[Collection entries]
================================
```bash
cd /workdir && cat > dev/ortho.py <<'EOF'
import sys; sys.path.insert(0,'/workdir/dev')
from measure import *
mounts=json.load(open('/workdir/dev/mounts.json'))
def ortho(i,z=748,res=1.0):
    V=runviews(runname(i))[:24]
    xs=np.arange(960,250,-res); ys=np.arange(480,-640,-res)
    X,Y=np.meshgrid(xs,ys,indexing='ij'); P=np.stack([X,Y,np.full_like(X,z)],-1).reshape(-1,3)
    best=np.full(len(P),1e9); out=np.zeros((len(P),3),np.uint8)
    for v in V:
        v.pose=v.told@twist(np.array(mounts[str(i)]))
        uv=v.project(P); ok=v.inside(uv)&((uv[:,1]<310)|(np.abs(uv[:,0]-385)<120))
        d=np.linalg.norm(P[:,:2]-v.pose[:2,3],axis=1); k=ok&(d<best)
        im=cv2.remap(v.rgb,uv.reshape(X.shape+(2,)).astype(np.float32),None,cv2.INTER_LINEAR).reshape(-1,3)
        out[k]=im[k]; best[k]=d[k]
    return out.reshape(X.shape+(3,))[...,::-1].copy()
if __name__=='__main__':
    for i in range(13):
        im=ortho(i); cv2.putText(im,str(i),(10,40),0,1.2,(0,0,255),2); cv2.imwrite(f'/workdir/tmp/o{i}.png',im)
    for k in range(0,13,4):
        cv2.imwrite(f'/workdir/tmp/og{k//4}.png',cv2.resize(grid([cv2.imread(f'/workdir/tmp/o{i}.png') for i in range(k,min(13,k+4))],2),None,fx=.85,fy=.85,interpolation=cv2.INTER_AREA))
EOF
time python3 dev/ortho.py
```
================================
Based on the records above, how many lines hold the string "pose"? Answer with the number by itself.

2